And so that pushed down into enablement and pushed back up into strategy. And then how do we know our strategy was successful? That leads us to insights. And since my background is in the thing I'm most passionate about is design thinking. And I read about it constantly. I believe in this theory called durability testing and durability testing is this idea that all systems that we build within organizations have a net.
And as long as you pick up a baseball and throw it at that net, and it doesn't tear through the net, mean that you can handle it. You are on the right path. Once something tears through it, you need to change your net. You need to change how it works. And thousands of streams work streams for very important businesses who are trying to billions of dollars a year have been through this durability test.
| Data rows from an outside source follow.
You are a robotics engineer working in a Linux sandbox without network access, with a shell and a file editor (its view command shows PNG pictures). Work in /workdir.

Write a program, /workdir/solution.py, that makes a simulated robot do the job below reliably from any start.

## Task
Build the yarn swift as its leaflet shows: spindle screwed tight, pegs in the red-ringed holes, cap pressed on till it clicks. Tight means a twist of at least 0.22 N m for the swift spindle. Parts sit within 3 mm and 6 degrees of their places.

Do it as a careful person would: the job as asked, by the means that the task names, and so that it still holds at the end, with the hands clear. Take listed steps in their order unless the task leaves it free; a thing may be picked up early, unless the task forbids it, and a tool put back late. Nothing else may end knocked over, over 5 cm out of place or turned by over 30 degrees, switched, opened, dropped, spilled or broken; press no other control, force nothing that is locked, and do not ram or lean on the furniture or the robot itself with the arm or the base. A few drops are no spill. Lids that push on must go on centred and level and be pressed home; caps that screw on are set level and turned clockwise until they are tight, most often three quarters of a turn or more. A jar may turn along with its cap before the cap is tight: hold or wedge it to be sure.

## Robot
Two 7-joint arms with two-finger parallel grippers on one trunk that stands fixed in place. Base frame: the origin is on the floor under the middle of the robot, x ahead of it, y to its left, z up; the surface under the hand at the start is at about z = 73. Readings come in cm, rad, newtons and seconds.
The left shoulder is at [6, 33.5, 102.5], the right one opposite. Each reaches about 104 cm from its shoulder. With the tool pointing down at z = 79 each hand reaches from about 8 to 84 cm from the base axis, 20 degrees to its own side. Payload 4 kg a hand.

And none of them have tore a hole in it. There's not a problem that we have found. That we have not been able to solve with this methodology of looking at our skills this way. Balancing our internal teams, this way of being like, we need to be a generalist team that has these skills. That doesn't mean that every individual has all four of these skills, but ultimately as an organization, we have all these four skills. Things stop looking like nails and they start looking like complex problems.
The biggest problem that SaaS companies have is you go hire a Salesforce admin. Every problem has a Salesforce problem at that point. And we stopped realizing the beauty of operations is it's fucking complex. You're part designer, you're part operator, you're part psychologist in operations. And your job is to tie those things together, to deliver for your internal organization in hopes that it impacts your external organization buyers, right?
Your external people. It is one of the most fascinating jobs within any organization. And it severely needs to be up-leveled within all organizations and CEOs should know very clearly. And I, when I talk to my CEO friends, I say this operations is your secret weapon. It is what's going to win on a revenue team.
Your sales team is not your secret weapon. Your marketing is not your secret weapon. Your operations team, your revenue operations team is your secret rep. And as it comes to your go to market team, your product, your, your product managers or designers are your secret weapon over and product land.
But we're talking about your revenue team. It's not salespeople, it's not marketers. And I know I'm going to get shit for this. I love sales and marketing, but there's reason why these podcasts that you have exists because the skills you learn in sales, you can pick up and move to another company. Yep. You can pick up methodology and operations and move them to another company.
But how do I operate any one company? It's very specific to that company, given that it is very specific to that,
Tyler: [00:21:12] given that it is so specific. Jason, what are your thoughts on having someone in operations live inside the organization versus outsourcing parts of the operations process? Do you think it should be a hybrid model?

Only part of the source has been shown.